Adopté una nueva personalidad: la del hijo de Giova­nni. Para mis compañeros, yo vivía en avenida del Libertador 1144, piso 14 B, era socio del club Gimnasia y Esgrima, tenía apartamento en el barrio Los Troncos de Mar del Plata, una casa de fin de semana en José C. Paz y un Peugeot último modelo. Como es obvio, nunca invité a ninguno a mi casa, pero iba a las suyas y a jugar con ellos al futbol, aunque el rugby y el polo siempre los evité. Me volví un camaleón, un experto en aparentar lo que nunca había sido. Era un magliaro sin valigia que iba al Otto Krause todos los días. La simulación se hacía cada vez más insostenible. Por eso, finalmente, durante una visita en casa de Giovanni, tomé coraje y decidí contarle la verdad, aunque me matara.

—Tío, tengo un problema —dije—. En el colegio me estoy haciendo pasar por tu hijo. Lo que pasa es que me da vergüenza decir quién soy y dónde vivo. A veces me traen en coche hasta acá y me piden que los invite a subir, y yo siempre invento excusas para todo. No tengo dinero para salir, ni ropa elegante. Me van a agarrar en la mentira...

Giovanni guardó silencio un rato, como repasando lo que había escuchado. De pronto soltó la carcajada.

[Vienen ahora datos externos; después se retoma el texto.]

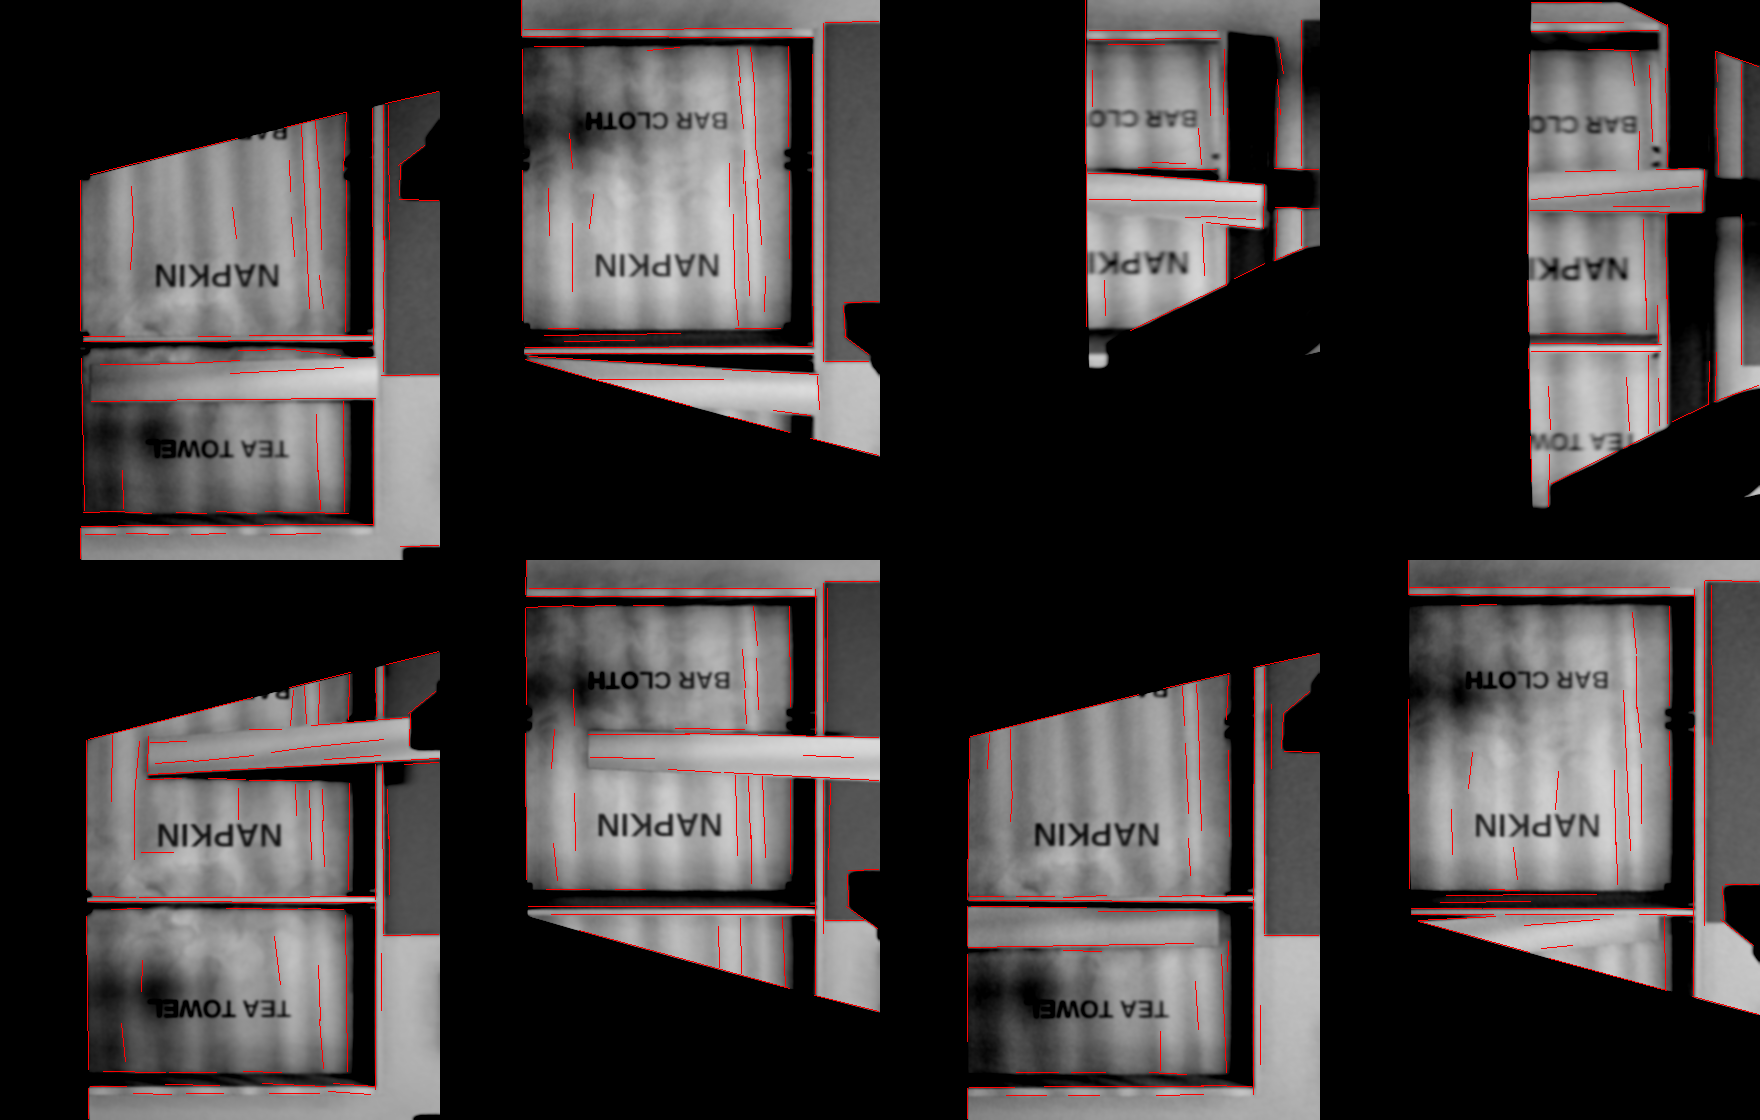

—¡Mira que eres vivo! —Me despeinó con la mano y de­claró—: Tienes mi intelligenza, muchacho. —En ese momento sentí orgullo y sobre todo alivio. Se sentó frente a mí y continuó—: Yo te ayudo, sigue como vas. Te llevo algún día al colegio en auto para que te vean llegar, otro día los invitas a José C. Paz o los haces entrar en el apartamento y Amalia les da algo de comer, te hago entrar al club y te compro ropa. Tienes que estar a la altura de la gente bien. Vamos a ir también donde mi sastre. Y, muy importante, no le digas nada a Salvatore ni a nadie. Esto sólo lo vamos a saber Amalia, tú y yo. ¿Listo?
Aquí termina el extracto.